The exploration of Pluto began with the arrival of the New Horizons probe in July 2015, though proposals for such a mission had been studied for many decades. There are no plans as yet for a follow-up mission, though follow-up concepts have been studied.

== Early mission proposals ==

Pluto, discovered by Clyde Tombaugh in 1930, is an interesting target for planetary exploration, but Pluto presents significant challenges for exploration because of its small mass and great distance from Earth.

In 1964, Gary Flandro of the Jet Propulsion Laboratory proposed a mission called Grand Tour, taking advantage of the fact that an alignment of planets in the late 1970s would enable a single spacecraft to visit all of the outer planets, including Pluto, by using gravity assists. Due to the cost, the mission was not funded, although the planetary alignment was used by the two probes of the Voyager program, launched in 1977.

One of many possibilities for the Voyager 1 spacecraft after its flyby of Saturn in 1980 was to use Saturn as a slingshot towards Pluto for a flyby as early as March 1986. However, scientists decided that a flyby of Titan during the Saturn encounter would be a more important scientific objective, making a subsequent flyby of Pluto impossible, because the close approach to Titan put it on a trajectory that slingshotted it out of the plane of the Solar System. Because no mission to Pluto was planned by any space agency at the time, it would be left unexplored by interplanetary spacecraft for years to come.
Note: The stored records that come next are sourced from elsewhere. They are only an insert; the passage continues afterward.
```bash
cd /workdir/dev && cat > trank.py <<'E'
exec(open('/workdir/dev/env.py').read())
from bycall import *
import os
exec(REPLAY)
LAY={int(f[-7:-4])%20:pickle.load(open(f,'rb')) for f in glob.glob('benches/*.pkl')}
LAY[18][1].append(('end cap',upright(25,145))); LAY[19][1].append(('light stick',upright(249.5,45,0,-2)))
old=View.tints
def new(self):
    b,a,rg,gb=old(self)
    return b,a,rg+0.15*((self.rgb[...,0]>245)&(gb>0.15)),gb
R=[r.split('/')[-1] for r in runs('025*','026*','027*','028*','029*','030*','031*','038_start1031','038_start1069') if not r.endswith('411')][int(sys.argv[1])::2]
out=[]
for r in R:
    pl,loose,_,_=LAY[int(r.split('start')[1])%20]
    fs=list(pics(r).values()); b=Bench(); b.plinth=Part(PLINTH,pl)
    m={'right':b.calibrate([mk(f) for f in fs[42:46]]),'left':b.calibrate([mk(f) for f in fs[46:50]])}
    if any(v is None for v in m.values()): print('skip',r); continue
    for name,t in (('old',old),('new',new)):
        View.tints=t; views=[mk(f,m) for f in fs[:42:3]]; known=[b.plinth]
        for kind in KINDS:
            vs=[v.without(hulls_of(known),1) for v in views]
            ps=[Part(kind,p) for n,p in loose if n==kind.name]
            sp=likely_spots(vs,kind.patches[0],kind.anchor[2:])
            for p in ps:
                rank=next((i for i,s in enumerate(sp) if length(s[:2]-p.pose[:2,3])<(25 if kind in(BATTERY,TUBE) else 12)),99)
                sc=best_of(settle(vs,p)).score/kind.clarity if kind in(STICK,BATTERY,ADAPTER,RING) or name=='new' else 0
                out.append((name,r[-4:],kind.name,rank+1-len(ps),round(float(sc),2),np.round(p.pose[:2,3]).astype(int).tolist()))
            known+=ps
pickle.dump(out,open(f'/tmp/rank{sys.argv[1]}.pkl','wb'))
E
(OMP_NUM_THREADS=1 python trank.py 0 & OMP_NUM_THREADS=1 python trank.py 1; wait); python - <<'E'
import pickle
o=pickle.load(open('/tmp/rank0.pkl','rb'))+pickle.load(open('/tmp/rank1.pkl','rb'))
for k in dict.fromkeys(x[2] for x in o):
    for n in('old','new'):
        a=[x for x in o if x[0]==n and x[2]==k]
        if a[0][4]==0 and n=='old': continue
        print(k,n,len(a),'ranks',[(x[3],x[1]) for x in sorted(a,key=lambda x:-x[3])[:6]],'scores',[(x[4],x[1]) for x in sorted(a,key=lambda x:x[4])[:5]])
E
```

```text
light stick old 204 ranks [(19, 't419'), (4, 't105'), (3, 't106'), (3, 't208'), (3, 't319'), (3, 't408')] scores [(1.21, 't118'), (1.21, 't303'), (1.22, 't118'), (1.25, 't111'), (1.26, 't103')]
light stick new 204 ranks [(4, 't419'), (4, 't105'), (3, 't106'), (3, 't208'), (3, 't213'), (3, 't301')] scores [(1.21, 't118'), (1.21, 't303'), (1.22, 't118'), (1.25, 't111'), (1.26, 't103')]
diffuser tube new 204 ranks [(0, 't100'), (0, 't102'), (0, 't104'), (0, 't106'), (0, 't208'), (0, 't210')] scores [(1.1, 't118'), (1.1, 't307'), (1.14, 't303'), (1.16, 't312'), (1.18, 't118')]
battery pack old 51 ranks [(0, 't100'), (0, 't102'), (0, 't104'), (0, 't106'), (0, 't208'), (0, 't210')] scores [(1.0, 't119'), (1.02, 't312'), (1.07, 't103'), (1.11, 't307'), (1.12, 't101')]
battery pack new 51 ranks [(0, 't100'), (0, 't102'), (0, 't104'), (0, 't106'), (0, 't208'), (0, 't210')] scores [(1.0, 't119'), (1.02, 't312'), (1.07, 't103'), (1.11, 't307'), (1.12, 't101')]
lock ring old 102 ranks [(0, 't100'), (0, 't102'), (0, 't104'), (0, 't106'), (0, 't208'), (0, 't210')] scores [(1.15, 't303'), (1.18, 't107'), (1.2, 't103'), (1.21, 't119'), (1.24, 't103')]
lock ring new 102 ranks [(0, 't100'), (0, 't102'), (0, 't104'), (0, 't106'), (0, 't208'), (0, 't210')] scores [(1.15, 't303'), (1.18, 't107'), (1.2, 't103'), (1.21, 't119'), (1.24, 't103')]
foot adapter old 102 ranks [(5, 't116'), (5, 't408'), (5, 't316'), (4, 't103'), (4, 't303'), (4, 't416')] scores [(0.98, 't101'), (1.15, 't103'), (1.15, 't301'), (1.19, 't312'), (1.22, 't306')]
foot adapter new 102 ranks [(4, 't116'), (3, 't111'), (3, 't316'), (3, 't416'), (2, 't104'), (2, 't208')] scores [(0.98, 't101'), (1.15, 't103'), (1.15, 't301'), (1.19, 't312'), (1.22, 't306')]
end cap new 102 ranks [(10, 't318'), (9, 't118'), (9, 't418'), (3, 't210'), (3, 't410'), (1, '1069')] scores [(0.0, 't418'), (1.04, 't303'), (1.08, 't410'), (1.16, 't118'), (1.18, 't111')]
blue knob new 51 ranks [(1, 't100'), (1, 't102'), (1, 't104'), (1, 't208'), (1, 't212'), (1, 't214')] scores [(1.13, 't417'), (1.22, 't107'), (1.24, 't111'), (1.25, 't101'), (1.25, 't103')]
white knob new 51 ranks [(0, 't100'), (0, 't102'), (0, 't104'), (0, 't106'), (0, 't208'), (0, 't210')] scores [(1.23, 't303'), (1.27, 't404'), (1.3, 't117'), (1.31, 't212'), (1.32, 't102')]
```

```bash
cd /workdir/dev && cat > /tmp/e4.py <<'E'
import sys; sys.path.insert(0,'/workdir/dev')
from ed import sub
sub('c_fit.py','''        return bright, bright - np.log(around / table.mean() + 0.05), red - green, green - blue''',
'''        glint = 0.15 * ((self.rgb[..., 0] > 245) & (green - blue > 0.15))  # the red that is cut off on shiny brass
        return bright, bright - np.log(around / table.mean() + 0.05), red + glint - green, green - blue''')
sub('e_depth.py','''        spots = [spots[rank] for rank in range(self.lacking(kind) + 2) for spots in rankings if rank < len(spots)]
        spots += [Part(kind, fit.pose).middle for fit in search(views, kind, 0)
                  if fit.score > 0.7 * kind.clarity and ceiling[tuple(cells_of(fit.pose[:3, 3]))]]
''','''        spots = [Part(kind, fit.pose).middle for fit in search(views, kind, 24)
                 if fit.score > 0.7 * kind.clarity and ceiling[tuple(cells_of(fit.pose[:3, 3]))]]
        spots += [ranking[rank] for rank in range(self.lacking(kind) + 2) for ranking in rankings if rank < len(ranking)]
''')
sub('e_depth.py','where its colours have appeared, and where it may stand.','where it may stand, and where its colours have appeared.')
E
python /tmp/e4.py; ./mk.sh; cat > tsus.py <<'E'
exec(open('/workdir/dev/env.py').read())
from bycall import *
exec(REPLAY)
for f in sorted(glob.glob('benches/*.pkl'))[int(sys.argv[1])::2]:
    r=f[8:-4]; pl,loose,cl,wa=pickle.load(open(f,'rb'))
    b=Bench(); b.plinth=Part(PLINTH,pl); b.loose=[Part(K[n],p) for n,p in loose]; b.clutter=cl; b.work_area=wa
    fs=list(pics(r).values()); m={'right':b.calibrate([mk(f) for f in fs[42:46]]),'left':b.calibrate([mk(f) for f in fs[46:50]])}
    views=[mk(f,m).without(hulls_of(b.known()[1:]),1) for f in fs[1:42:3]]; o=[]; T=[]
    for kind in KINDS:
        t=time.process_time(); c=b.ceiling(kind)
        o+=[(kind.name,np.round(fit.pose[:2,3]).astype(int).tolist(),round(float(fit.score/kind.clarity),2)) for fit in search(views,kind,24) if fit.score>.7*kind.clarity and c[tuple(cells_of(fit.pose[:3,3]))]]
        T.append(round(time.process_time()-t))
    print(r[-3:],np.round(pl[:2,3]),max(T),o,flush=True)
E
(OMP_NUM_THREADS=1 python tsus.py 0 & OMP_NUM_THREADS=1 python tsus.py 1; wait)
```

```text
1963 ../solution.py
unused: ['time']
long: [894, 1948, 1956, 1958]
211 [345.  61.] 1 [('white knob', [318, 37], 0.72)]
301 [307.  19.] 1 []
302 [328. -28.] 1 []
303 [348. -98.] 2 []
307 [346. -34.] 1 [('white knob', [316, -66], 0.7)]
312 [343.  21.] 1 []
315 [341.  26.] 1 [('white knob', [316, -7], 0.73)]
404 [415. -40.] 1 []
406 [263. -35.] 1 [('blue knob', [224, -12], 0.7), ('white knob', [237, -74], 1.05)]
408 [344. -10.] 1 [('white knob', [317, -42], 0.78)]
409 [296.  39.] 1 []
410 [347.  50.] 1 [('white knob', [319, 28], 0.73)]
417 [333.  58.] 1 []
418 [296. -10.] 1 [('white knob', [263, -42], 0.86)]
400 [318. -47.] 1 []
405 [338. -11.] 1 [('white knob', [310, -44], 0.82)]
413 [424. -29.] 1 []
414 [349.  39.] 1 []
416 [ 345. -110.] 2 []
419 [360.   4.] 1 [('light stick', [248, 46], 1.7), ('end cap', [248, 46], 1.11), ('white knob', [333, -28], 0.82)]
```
After the success of the Voyager program, planetary scientists looked to Pluto as the destination for a subsequent mission. In the 1980s, Robert Farquhar proposed that a Pluto mission could be added to the proposed Solar Probe mission, which at the time was proposed to fly by Jupiter on the way to its solar encounter. The mission was tagged "Fire and Ice." However, the proposal was not accepted.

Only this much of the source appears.